Suatu saat, I Gusti Ngurah Rai bahkan menyelamatkan Konig dan seorang perwira KNIL lainnya dengan membantu mereka melarikan diri ke Jawa ketika Jepang mulai menyerbu. Namun, I Gusti Ngurah Rai menolak tawaran menyerah kepada Belanda, meskipun tawaran itu datang dari Konig, mantan atasannya. Untuk menjaga semangat pasukan Indonesia di bawah komandonya, I Gusti Ngurah Rai tidak menjawab surat Konig. Jawaban I Gusti Ngurah Rai ditujukan langsung kepada atasannya, Letnan Kolonel Belanda Termeulen, pada 18 Mei 1946.

“Merdeka. Kami telah menerima tawaran Anda. Kami dengan ini menyampaikan jawaban berikut: Keamanan Bali adalah tanggung jawab kami. Sejak pasukan Anda mendarat, pulau ini menjadi tidak aman. Keamanan telah terganggu karena Anda mengkhianati keinginan rakyat yang telah menyatakan kemerdekaannya. Mengenai tawaran untuk bernegosiasi, kami serahkan kepada kebijaksanaan pemimpin di Jawa. Bali bukanlah tempat untuk perundingan diplomatik. Dan saya tidak berada dalam posisi untuk berkompromi. Atas nama rakyat Bali, saya hanya menginginkan hilangnya Belanda dari pulau Bali atau sebaliknya saya bisa menjanjikan bahwa kami akan terus bertarung sampai tujuan kami tercapai. Jika Anda memilih tinggal di Bali, pulau Bali akan menjadi pertempuran darah antara pasukan Anda dan kami.”

Demikianlah jawaban I Gusti Ngurah Rai. Demikianlah ketegasan I Gusti Ngurah Rai dalam menghadapi penjajah Belanda. Suratnya mencerminkan jiwa patriotiknya dan ketidaksediaannya untuk berkompromi dalam pengabdian untuk melawan penjajah. Ia menjawab tawaran menyerah dari Belanda dengan teriakan “Puputan, Puputan”, yang berarti pertempuran total. Oleh karena itu perang ini disebut sebagai pertempuran Puputan di Margarana, atau “perang total”. Pada 19 November 1946, di Desa Margarana dekat Ubud, I Gusti Ngurah Rai memimpin pasukan TNI (kala itu dikenal sebagai TRI) dalam pertempuran sengit melawan pasukan Belanda. Selama beberapa hari, Belanda terus melakukan pengepungan terhadap desa.
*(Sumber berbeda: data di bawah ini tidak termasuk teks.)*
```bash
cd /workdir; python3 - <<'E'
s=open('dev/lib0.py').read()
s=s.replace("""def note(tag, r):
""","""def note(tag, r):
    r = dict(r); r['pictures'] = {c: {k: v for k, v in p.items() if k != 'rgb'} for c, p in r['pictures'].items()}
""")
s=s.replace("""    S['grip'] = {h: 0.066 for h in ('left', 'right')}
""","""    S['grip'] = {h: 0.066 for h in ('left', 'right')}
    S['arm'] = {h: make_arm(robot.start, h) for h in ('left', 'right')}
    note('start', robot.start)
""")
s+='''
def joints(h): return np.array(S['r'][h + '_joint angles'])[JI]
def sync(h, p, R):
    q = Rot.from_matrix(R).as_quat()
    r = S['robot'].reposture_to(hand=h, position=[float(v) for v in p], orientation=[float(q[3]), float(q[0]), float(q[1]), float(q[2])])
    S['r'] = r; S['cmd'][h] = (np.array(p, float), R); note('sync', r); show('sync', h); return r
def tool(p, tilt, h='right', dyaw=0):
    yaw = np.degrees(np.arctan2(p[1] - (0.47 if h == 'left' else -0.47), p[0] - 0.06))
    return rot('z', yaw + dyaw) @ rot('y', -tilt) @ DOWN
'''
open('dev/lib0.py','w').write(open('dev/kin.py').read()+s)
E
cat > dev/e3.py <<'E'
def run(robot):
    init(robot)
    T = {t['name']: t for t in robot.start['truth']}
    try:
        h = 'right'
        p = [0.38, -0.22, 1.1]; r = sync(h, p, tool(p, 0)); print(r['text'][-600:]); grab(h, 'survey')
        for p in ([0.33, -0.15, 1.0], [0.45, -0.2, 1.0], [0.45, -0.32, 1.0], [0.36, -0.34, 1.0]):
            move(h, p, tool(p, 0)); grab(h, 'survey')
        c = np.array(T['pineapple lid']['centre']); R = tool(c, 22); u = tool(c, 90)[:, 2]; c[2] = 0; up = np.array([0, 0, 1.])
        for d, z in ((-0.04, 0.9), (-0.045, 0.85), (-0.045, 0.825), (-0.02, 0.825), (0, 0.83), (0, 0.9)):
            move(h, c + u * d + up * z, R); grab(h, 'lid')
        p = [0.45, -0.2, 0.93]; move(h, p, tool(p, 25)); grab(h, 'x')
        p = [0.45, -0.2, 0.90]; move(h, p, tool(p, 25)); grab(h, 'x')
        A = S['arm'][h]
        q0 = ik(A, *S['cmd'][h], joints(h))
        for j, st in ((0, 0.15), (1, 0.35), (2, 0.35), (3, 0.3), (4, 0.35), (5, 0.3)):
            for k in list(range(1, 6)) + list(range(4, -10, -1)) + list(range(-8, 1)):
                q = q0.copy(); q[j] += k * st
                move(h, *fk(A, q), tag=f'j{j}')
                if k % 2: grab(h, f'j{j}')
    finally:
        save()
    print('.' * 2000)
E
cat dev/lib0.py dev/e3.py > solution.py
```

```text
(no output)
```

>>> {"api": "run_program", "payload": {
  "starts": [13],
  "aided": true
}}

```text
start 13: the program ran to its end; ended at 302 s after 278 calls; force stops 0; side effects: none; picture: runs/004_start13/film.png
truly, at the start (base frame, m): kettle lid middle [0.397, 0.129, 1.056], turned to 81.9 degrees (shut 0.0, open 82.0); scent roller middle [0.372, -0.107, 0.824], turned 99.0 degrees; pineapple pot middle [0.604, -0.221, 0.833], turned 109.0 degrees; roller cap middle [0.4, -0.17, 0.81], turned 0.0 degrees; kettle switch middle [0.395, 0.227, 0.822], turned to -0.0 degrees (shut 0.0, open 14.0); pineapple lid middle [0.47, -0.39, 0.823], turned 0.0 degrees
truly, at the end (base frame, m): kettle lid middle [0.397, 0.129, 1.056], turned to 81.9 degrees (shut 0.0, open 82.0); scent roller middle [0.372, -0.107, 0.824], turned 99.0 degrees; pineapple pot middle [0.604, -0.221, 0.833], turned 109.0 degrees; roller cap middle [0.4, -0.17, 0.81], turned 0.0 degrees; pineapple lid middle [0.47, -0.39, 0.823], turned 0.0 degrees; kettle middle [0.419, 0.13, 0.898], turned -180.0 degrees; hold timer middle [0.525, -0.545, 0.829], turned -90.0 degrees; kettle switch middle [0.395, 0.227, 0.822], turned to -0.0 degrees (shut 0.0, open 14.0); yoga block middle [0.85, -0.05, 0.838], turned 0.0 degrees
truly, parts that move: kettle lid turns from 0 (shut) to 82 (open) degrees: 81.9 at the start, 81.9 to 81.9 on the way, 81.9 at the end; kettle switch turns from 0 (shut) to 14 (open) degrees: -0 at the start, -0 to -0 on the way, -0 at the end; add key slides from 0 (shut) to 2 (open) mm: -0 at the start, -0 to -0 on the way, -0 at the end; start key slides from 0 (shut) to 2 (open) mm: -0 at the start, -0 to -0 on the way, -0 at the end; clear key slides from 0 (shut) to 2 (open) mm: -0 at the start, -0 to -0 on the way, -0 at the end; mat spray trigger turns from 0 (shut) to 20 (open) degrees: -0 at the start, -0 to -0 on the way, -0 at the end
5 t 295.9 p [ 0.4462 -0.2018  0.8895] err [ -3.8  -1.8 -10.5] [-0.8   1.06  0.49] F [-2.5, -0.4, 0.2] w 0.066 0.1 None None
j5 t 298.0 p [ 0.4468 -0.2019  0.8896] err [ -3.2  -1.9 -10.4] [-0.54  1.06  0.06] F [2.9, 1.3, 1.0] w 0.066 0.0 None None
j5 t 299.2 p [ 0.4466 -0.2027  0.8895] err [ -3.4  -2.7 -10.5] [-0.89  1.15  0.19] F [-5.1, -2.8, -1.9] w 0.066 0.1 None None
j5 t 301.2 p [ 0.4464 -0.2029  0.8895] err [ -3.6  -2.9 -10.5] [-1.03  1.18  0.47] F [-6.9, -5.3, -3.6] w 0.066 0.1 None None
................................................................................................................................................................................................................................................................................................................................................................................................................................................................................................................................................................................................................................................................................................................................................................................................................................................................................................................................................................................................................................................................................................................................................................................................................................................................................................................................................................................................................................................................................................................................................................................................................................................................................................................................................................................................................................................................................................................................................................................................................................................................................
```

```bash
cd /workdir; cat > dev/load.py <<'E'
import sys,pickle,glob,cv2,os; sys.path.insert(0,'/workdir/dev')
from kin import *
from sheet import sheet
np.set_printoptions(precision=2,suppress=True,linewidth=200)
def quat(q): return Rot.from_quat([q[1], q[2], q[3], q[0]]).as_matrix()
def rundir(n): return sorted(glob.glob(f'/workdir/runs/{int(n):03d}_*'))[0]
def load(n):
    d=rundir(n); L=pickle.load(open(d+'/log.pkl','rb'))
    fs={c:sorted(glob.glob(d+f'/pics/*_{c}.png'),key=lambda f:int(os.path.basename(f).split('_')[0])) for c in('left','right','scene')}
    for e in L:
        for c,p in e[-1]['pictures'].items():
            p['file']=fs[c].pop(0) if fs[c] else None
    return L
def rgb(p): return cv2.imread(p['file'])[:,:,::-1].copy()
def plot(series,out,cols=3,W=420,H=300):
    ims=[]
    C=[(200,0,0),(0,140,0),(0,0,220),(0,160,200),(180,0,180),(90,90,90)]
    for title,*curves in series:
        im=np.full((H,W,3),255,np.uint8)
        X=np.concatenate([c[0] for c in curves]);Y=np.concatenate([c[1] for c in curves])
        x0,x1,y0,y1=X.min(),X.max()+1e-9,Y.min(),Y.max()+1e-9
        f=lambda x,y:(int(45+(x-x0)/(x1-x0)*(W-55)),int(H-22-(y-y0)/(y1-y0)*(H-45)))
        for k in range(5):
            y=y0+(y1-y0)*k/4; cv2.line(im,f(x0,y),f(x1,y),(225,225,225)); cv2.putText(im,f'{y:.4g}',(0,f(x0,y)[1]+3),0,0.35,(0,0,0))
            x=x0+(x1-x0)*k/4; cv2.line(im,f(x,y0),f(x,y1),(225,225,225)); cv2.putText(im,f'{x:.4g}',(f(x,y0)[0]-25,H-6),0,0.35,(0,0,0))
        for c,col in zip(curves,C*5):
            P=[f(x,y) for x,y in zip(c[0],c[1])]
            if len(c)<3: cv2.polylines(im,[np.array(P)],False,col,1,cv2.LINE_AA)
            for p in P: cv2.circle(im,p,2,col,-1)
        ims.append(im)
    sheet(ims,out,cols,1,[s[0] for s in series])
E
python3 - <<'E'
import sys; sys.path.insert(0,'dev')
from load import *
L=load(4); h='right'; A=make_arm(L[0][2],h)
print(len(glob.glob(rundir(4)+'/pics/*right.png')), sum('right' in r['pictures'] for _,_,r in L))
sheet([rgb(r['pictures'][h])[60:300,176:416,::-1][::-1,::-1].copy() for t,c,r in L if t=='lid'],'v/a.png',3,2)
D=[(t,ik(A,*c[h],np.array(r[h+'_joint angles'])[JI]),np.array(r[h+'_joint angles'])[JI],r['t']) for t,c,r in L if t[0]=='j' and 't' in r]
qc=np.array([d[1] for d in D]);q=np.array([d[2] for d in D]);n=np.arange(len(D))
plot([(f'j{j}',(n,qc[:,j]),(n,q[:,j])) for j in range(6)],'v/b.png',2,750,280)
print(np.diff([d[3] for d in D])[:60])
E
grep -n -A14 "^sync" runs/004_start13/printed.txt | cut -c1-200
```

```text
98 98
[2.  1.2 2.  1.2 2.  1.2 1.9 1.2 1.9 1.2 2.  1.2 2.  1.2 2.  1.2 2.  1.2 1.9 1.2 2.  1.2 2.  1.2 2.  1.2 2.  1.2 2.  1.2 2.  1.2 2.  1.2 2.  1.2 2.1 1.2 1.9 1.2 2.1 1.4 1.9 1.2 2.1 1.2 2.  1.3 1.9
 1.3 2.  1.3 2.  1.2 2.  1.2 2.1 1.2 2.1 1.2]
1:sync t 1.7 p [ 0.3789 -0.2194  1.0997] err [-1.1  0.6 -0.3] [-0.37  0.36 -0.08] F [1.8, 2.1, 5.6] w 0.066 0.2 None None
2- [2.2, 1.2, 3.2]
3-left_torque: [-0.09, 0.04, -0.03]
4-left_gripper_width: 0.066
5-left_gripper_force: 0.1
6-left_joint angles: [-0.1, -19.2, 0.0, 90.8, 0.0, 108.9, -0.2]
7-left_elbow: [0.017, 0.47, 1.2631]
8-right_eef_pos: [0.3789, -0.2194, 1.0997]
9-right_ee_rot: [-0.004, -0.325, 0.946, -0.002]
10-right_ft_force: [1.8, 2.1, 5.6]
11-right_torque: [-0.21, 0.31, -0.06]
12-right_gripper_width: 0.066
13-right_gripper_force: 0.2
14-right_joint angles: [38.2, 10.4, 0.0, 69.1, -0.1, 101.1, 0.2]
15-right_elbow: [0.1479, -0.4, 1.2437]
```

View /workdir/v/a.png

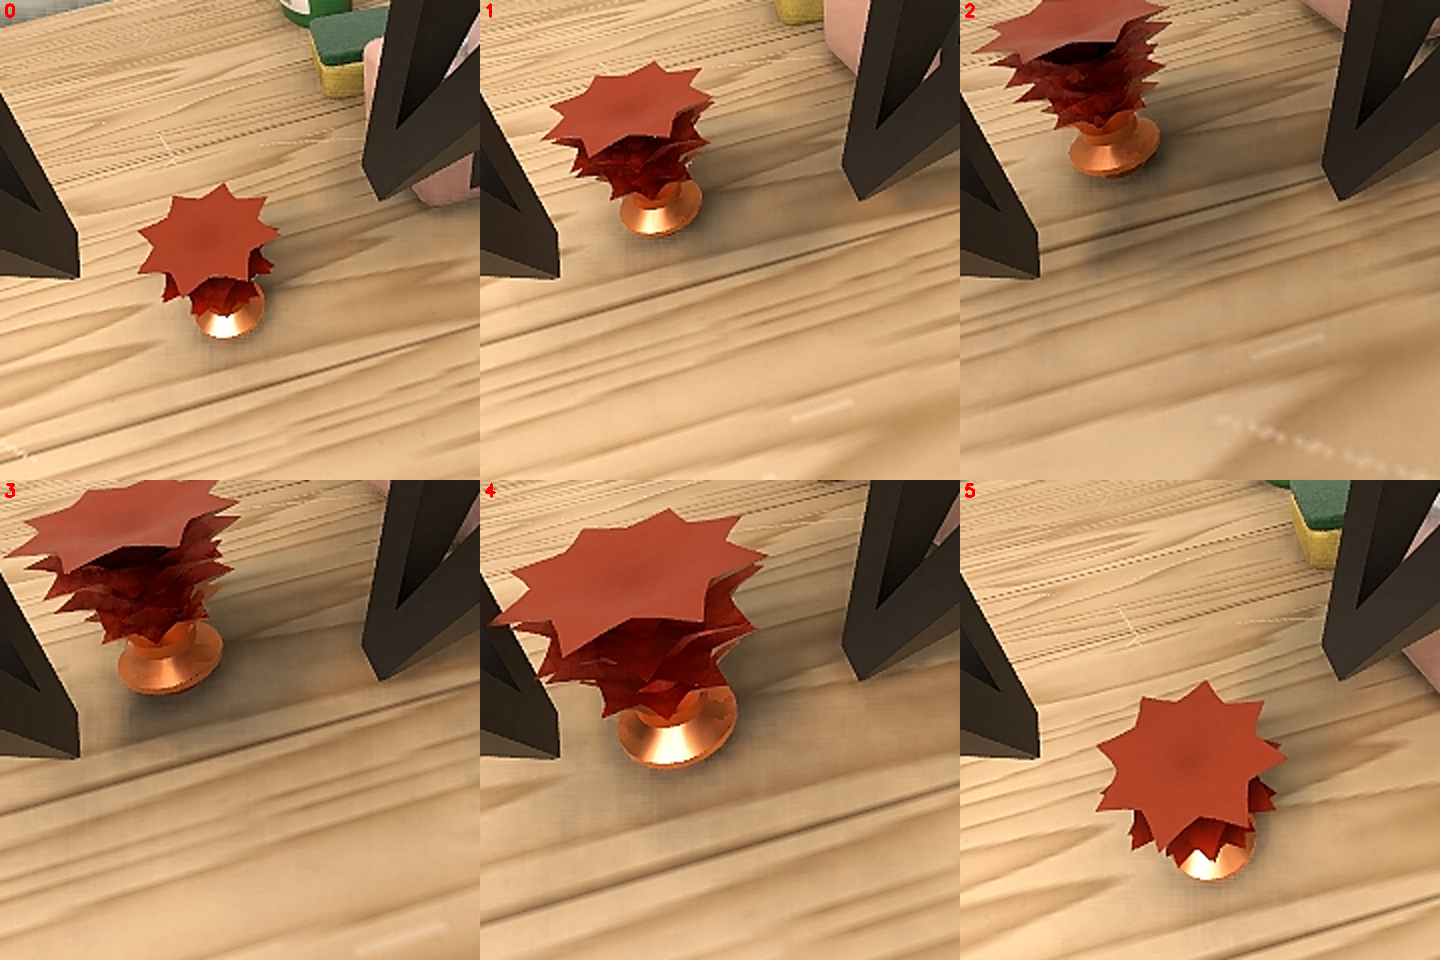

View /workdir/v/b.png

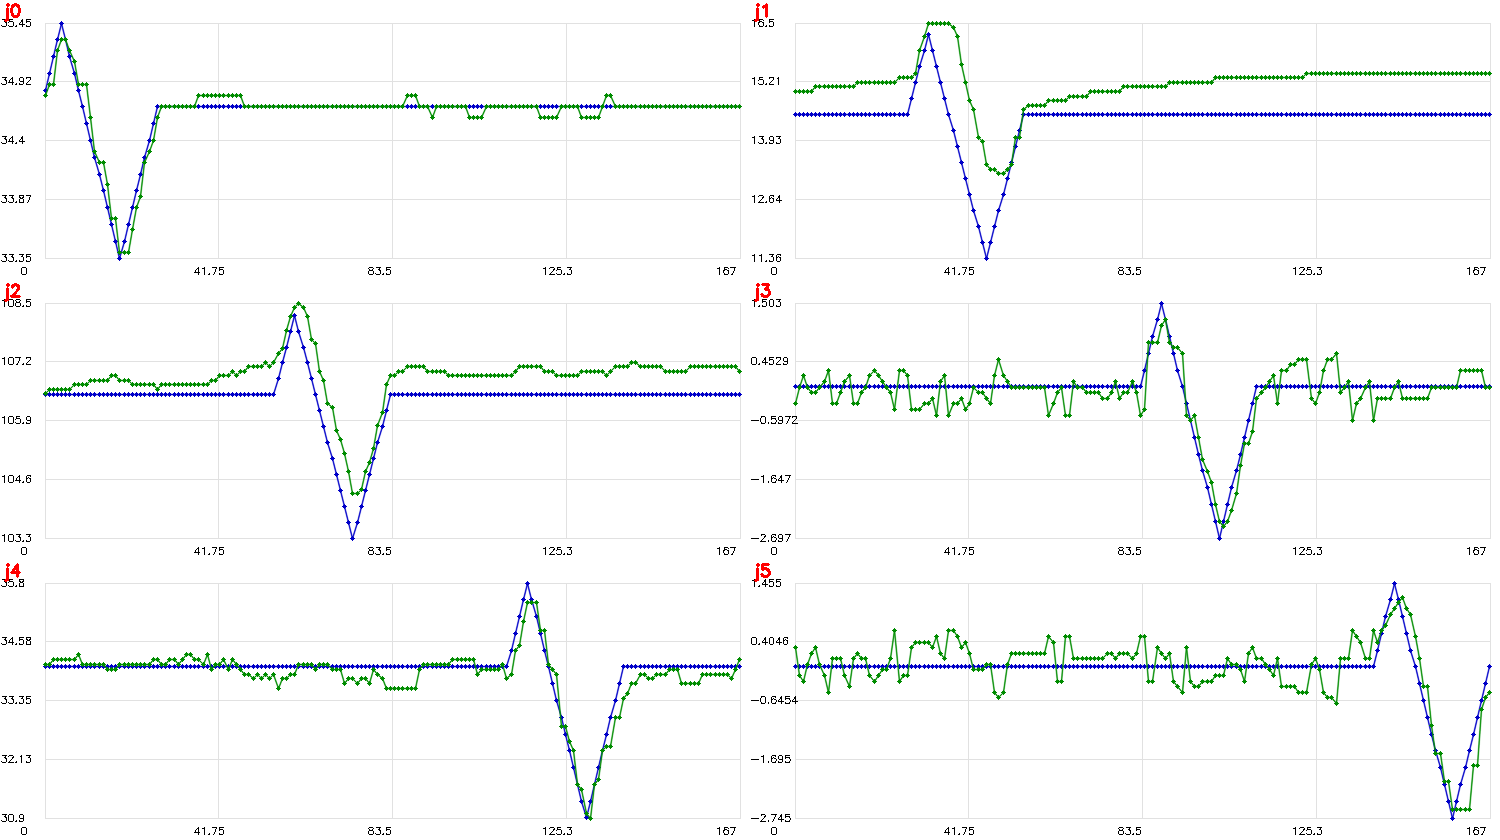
Meski menghadapi pasukan Belanda yang personel dan persenjataannya jauh lebih canggih dan bahkan didukung oleh pembom taktis, I Gusti Ngurah Rai, Komandan Resimen TRI Sunda Kecil (setara pangkat Pangdam saat ini), dan pasukannya terus berjuang tanpa henti.

Pertempuran sengit dimulai di pagi hari hingga akhirnya, tidak ada lagi tembakan yang ditembakkan dari pihak Indonesia di sore hari. I Gusti Ngurah Rai, Komandan Resimen TRI Sunda Kecil, dan Kepala Staf Resimen TRI Sunda Kecil, I Gusti Putu Wisnu, termasuk dalam semua pasukan TRI di pertempuran tersebut, telah tewas.

Sikap dan tindakan I Gusti Ngurah Rai dan pasukannya telah memberikan tradisi kepemimpinan militer yang luar biasa dan inspiratif bagi generasi TNI berikutnya. I Gusti Ngurah Rai memimpin dengan contoh, memimpin dari garis depan, dan membuktikan patriotismenya dengan mengorbankan tubuh dan jiwa.